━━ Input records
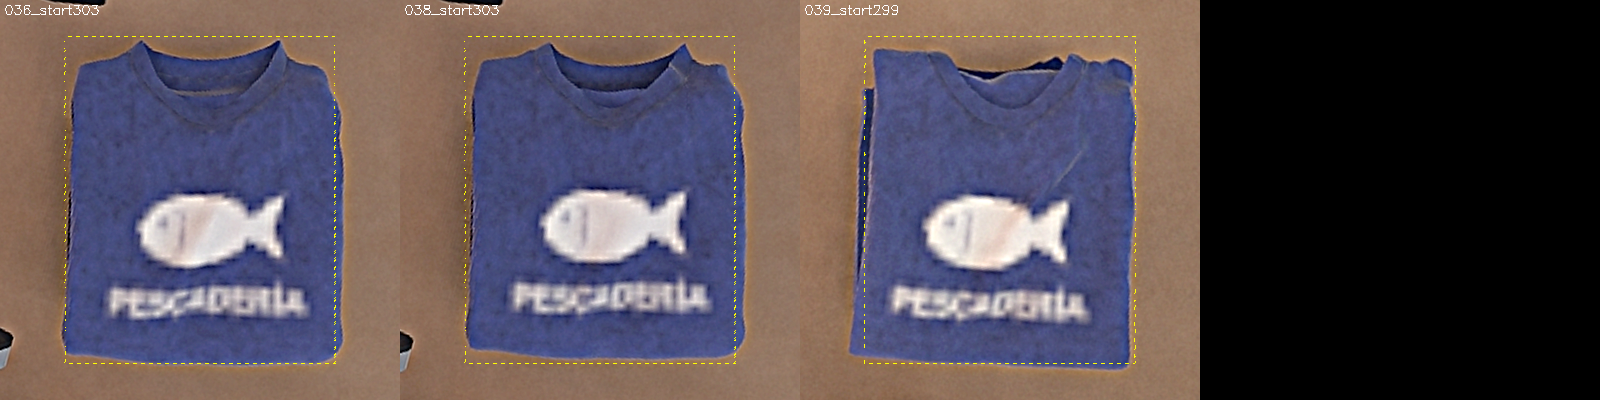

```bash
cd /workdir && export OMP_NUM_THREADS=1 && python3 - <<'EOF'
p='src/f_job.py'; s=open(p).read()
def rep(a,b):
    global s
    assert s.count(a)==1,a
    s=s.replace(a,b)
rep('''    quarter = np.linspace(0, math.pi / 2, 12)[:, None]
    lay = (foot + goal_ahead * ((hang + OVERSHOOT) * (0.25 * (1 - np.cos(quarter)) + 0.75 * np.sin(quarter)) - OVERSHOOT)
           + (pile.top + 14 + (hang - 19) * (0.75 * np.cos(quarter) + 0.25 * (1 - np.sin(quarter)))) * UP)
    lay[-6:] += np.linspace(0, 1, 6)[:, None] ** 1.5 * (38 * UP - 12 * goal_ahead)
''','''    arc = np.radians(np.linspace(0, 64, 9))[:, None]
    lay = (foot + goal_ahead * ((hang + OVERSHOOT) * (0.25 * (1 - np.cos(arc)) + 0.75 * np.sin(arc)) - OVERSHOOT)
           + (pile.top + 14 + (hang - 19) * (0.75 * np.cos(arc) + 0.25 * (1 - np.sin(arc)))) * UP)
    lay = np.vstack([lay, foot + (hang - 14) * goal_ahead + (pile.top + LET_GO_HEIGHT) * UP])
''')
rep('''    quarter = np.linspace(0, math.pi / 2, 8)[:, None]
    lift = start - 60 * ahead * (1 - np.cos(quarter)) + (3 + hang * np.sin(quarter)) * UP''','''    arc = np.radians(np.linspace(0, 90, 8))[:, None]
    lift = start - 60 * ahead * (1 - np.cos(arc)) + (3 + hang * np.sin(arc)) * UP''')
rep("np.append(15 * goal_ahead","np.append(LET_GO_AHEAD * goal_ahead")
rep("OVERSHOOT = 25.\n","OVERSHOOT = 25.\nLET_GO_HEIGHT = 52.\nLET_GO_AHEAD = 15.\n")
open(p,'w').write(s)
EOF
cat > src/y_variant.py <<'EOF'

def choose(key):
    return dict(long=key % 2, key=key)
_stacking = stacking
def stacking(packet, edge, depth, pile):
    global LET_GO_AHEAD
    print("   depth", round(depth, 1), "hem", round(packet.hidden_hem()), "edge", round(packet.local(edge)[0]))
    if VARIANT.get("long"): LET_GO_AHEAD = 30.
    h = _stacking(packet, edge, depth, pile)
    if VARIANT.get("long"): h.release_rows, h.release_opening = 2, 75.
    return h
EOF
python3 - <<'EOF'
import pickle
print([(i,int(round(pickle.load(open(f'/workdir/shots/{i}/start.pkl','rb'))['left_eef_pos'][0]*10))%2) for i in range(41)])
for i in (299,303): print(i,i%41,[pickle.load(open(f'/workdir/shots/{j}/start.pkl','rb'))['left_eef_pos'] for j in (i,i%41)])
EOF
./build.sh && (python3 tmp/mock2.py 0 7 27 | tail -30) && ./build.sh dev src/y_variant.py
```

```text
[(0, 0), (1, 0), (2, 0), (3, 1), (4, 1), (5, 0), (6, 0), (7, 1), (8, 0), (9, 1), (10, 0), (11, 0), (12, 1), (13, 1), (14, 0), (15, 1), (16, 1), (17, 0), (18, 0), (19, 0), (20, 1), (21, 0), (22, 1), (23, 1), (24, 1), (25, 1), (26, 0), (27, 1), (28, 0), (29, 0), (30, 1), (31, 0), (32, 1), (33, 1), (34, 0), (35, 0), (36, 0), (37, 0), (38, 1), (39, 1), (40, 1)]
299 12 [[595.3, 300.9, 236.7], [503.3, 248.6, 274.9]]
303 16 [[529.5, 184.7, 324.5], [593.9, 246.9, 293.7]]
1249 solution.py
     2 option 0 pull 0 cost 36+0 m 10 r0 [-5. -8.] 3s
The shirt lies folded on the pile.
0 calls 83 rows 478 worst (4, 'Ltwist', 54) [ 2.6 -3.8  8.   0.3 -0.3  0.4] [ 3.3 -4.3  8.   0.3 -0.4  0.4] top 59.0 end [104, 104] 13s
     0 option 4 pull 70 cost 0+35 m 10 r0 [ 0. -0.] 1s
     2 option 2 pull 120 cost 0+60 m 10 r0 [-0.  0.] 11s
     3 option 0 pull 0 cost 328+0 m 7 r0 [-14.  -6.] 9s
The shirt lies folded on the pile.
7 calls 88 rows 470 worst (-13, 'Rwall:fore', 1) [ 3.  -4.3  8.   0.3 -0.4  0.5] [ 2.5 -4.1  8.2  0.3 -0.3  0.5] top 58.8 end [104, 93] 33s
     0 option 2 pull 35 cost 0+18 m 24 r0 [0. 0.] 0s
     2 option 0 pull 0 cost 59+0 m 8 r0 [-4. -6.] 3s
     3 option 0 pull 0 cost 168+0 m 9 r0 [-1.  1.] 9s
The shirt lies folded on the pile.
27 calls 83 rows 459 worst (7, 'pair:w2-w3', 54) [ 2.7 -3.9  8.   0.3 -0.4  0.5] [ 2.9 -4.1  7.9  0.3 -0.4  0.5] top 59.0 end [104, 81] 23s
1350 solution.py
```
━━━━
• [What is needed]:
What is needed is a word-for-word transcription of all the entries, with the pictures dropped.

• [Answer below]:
```bash
cd /workdir && export OMP_NUM_THREADS=1 && python3 - <<'EOF'
p='src/f_job.py'; s=open(p).read()
def rep(a,b):
    global s
    assert s.count(a)==1,a
    s=s.replace(a,b)
rep('''    quarter = np.linspace(0, math.pi / 2, 12)[:, None]
    lay = (foot + goal_ahead * ((hang + OVERSHOOT) * (0.25 * (1 - np.cos(quarter)) + 0.75 * np.sin(quarter)) - OVERSHOOT)
           + (pile.top + 14 + (hang - 19) * (0.75 * np.cos(quarter) + 0.25 * (1 - np.sin(quarter)))) * UP)
    lay[-6:] += np.linspace(0, 1, 6)[:, None] ** 1.5 * (38 * UP - 12 * goal_ahead)
''','''    arc = np.radians(np.linspace(0, 64, 9))[:, None]
    lay = (foot + goal_ahead * ((hang + OVERSHOOT) * (0.25 * (1 - np.cos(arc)) + 0.75 * np.sin(arc)) - OVERSHOOT)
           + (pile.top + 14 + (hang - 19) * (0.75 * np.cos(arc) + 0.25 * (1 - np.sin(arc)))) * UP)
    lay = np.vstack([lay, foot + (hang - 14) * goal_ahead + (pile.top + LET_GO_HEIGHT) * UP])
''')
rep('''    quarter = np.linspace(0, math.pi / 2, 8)[:, None]
    lift = start - 60 * ahead * (1 - np.cos(quarter)) + (3 + hang * np.sin(quarter)) * UP''','''    arc = np.radians(np.linspace(0, 90, 8))[:, None]
    lift = start - 60 * ahead * (1 - np.cos(arc)) + (3 + hang * np.sin(arc)) * UP''')
rep("np.append(15 * goal_ahead","np.append(LET_GO_AHEAD * goal_ahead")
rep("OVERSHOOT = 25.\n","OVERSHOOT = 25.\nLET_GO_HEIGHT = 52.\nLET_GO_AHEAD = 15.\n")
open(p,'w').write(s)
EOF
cat > src/y_variant.py <<'EOF'

def choose(key):
    return dict(long=key % 2, key=key)
_stacking = stacking
def stacking(packet, edge, depth, pile):
    global LET_GO_AHEAD
    print("   depth", round(depth, 1), "hem", round(packet.hidden_hem()), "edge", round(packet.local(edge)[0]))
    if VARIANT.get("long"): LET_GO_AHEAD = 30.
    h = _stacking(packet, edge, depth, pile)
    if VARIANT.get("long"): h.release_rows, h.release_opening = 2, 75.
    return h
EOF
python3 - <<'EOF'
import pickle
print([(i,int(round(pickle.load(open(f'/workdir/shots/{i}/start.pkl','rb'))['left_eef_pos'][0]*10))%2) for i in range(41)])
for i in (299,303): print(i,i%41,[pickle.load(open(f'/workdir/shots/{j}/start.pkl','rb'))['left_eef_pos'] for j in (i,i%41)])
EOF
./build.sh && (python3 tmp/mock2.py 0 7 27 | tail -30) && ./build.sh dev src/y_variant.py
```

```text
[(0, 0), (1, 0), (2, 0), (3, 1), (4, 1), (5, 0), (6, 0), (7, 1), (8, 0), (9, 1), (10, 0), (11, 0), (12, 1), (13, 1), (14, 0), (15, 1), (16, 1), (17, 0), (18, 0), (19, 0), (20, 1), (21, 0), (22, 1), (23, 1), (24, 1), (25, 1), (26, 0), (27, 1), (28, 0), (29, 0), (30, 1), (31, 0), (32, 1), (33, 1), (34, 0), (35, 0), (36, 0), (37, 0), (38, 1), (39, 1), (40, 1)]
299 12 [[595.3, 300.9, 236.7], [503.3, 248.6, 274.9]]
303 16 [[529.5, 184.7, 324.5], [593.9, 246.9, 293.7]]
1249 solution.py
     2 option 0 pull 0 cost 36+0 m 10 r0 [-5. -8.] 3s
The shirt lies folded on the pile.
0 calls 83 rows 478 worst (4, 'Ltwist', 54) [ 2.6 -3.8  8.   0.3 -0.3  0.4] [ 3.3 -4.3  8.   0.3 -0.4  0.4] top 59.0 end [104, 104] 13s
     0 option 4 pull 70 cost 0+35 m 10 r0 [ 0. -0.] 1s
     2 option 2 pull 120 cost 0+60 m 10 r0 [-0.  0.] 11s
     3 option 0 pull 0 cost 328+0 m 7 r0 [-14.  -6.] 9s
The shirt lies folded on the pile.
7 calls 88 rows 470 worst (-13, 'Rwall:fore', 1) [ 3.  -4.3  8.   0.3 -0.4  0.5] [ 2.5 -4.1  8.2  0.3 -0.3  0.5] top 58.8 end [104, 93] 33s
     0 option 2 pull 35 cost 0+18 m 24 r0 [0. 0.] 0s
     2 option 0 pull 0 cost 59+0 m 8 r0 [-4. -6.] 3s
     3 option 0 pull 0 cost 168+0 m 9 r0 [-1.  1.] 9s
The shirt lies folded on the pile.
27 calls 83 rows 459 worst (7, 'pair:w2-w3', 54) [ 2.7 -3.9  8.   0.3 -0.4  0.5] [ 2.9 -4.1  7.9  0.3 -0.4  0.5] top 59.0 end [104, 81] 23s
1350 solution.py
```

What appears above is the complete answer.